The second generation of CompactLogix controllers began with the release of the 1769-L35E back in 2003.
The L3x Family:
Each L3x controller in the CompactLogix's second generation included a 9 Pin D-Sub “Channel 0” isolated RS-232 Serial Port, support for local 1769 Compact I/O in up to three banks, and a front facing memory card slot for CompactFlash cards predominately used as removable non-volatile memory.
All L3x controllers had a “Mode” Key Switch (same as SLC-500 and ControlLogx,) could be programmed through “Channel 0” via a Serial “Null Modem” Cable (1747-CP3 or 1756-CP3,) and had battery backed volatile memory (1769-BA.)
To access the battery compartment, users simply slid the left side of the controller forward to reveal the battery connector and clip.
These second gen CompactLogix controllers also had the same “default communications” button as the L20 and L30, which replaced the user's “Channel 0” settings with the controller's defaults.
The L3x line included controllers with three different memory and communication port options.
The smallest of the three was the 1769-L31 controller with 512K of memory, support for 16 local I/O modules and 4 concurrent tasks, and a physical 9 Pin D-Sub non-isolated RS-232 Serial Port.

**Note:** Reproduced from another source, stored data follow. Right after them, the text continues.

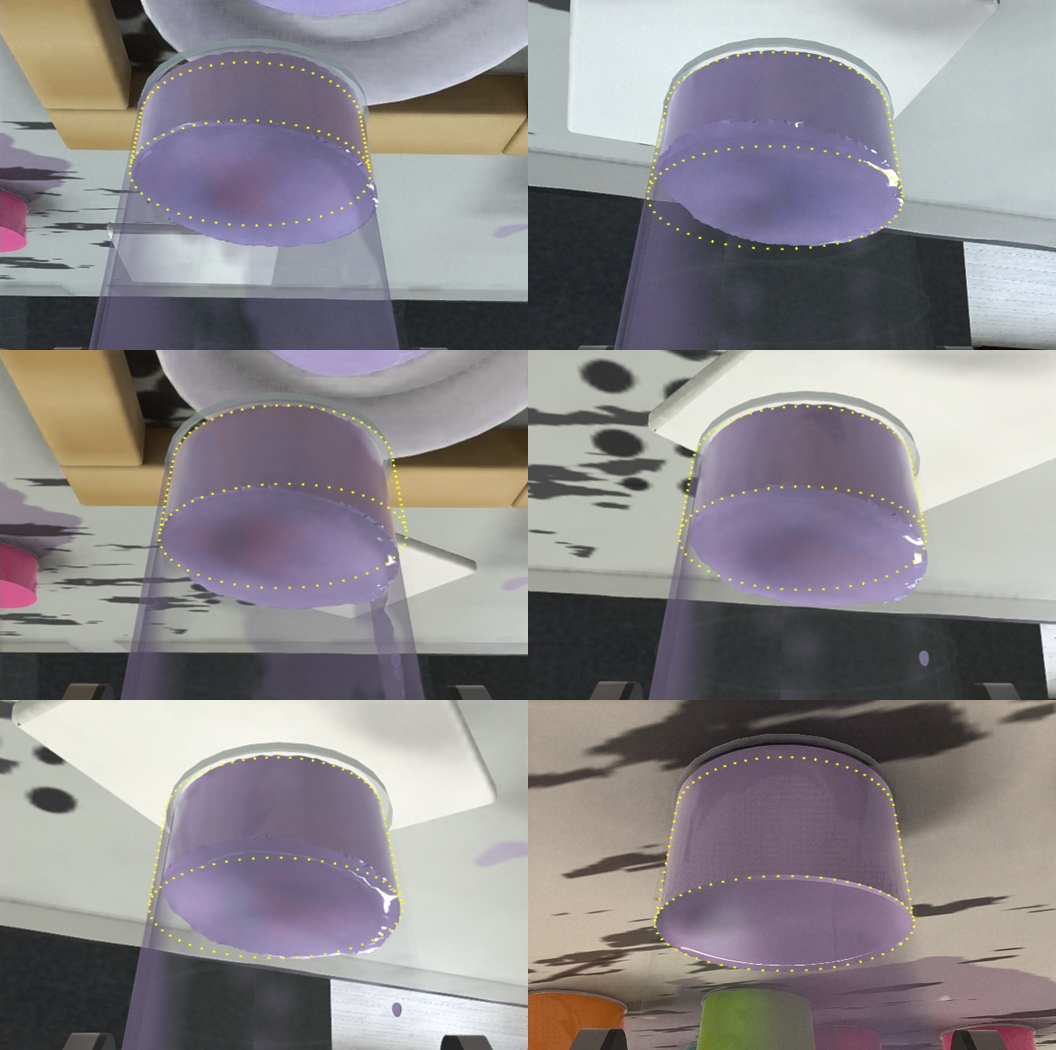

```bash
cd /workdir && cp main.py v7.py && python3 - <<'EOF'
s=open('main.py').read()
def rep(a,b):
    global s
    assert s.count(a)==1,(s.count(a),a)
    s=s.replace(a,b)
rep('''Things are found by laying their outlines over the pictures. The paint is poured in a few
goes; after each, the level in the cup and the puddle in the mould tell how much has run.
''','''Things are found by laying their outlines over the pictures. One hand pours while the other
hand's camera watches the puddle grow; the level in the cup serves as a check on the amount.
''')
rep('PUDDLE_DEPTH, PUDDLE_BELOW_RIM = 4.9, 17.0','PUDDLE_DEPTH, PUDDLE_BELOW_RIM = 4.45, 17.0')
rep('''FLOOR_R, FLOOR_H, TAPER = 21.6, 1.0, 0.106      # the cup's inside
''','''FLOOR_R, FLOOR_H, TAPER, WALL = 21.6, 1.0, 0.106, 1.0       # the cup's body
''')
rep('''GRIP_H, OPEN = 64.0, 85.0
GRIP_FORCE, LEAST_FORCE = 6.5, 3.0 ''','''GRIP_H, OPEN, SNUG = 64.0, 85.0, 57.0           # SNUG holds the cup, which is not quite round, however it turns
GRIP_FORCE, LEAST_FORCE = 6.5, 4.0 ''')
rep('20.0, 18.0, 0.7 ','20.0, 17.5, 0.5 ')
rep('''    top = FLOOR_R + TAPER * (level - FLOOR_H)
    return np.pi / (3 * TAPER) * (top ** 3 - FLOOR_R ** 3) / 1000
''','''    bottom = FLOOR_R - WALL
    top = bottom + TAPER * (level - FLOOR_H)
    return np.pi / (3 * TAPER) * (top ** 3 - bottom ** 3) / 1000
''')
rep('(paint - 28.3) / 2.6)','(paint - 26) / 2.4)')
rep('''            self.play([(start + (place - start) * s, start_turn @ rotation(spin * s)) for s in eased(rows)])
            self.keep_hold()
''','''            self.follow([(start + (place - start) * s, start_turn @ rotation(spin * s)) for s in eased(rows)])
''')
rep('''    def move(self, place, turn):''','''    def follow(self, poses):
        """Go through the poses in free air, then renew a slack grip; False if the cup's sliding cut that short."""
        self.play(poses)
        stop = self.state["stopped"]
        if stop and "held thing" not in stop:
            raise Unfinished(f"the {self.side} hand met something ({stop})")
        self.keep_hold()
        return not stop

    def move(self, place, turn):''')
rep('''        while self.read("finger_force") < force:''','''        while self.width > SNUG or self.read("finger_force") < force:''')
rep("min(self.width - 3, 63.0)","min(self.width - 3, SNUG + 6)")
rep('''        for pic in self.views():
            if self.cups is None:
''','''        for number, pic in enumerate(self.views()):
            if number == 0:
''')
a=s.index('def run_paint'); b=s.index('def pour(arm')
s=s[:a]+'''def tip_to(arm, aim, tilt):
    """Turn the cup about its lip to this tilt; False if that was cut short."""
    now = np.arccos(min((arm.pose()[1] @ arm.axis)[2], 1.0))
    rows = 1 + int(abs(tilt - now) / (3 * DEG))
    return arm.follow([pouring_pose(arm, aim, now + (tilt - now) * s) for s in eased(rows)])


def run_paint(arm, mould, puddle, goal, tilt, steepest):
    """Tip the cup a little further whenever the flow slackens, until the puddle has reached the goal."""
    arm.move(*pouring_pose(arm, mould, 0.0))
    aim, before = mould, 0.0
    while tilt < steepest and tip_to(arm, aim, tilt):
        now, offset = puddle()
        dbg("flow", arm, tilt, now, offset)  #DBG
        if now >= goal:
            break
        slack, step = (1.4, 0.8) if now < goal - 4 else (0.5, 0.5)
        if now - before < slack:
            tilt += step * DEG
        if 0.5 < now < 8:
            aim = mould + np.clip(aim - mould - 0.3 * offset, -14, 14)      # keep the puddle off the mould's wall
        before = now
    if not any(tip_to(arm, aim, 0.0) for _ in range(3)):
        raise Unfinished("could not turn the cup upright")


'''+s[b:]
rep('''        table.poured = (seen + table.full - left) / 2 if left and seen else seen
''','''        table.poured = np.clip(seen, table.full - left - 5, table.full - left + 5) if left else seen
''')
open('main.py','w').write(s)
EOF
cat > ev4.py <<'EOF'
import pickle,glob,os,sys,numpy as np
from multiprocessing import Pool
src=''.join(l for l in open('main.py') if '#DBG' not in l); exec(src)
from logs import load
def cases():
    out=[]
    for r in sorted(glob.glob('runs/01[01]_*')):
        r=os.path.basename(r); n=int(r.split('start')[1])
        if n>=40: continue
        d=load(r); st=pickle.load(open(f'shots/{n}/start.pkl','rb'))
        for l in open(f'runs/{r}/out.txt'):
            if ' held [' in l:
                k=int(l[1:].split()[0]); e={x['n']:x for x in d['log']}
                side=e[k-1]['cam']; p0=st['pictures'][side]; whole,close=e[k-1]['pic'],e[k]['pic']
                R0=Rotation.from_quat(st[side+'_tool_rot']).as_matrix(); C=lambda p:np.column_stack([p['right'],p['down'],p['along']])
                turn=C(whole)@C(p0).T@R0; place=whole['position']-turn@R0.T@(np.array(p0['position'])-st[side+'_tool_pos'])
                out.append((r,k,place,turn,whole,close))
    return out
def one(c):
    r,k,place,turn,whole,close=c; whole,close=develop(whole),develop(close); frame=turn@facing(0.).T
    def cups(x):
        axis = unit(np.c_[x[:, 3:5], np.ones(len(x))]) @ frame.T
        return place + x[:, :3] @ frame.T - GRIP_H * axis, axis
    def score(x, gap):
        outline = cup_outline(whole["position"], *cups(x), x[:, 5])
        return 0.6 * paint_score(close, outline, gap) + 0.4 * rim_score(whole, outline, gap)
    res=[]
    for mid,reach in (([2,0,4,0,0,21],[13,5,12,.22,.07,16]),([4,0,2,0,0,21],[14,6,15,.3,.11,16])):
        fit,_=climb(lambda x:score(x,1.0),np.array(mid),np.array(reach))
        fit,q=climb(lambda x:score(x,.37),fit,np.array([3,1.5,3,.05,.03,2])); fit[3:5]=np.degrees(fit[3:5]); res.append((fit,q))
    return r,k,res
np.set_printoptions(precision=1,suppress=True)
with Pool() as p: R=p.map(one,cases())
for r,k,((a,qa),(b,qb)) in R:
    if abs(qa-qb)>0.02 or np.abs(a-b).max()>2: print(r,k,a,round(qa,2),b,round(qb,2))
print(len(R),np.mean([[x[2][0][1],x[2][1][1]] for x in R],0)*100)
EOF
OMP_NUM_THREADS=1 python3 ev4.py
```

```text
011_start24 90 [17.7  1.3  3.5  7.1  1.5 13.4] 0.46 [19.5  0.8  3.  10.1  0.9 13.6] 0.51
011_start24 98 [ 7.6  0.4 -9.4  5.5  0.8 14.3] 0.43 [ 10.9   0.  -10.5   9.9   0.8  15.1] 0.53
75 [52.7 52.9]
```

The next size up was the 1769-L32x controllers with 768K of memory, support for 30 local I/O modules, and support for 6 concurrent tasks.
The L32x also came in two versions: The 1769-L32E had an RJ45 “Channel 1” Ethernet port, while the 1769-L32C had an RJ45 “Channel 1” NAP (Network Access Port) port that was tied internally to a single, bottom facing BNC ControlNet port.
The largest of the L3x family was the 1769-L35x controllers with 1536K of memory, support for 8 concurrent tasks, and a total local I/O capacity of 30 modules.
Like the L32, the L35 came in two versions: The 1769-L35E had a RJ45 “Channel 1” Ethernet port, while the 1769-L35CR had a RJ45 “Channel 1” NAP port that was tied internally to redundant, bottom facing BNC ControlNet ports.
The “Channel 1” port on both the L32 and L35 controllers could not only be used for programming and peer to peer communications, but also supported controlling distributed I/O.
So, do you have L3 controllers installed in your facility? Or have you worked on them in the past? If so, what did you think of them?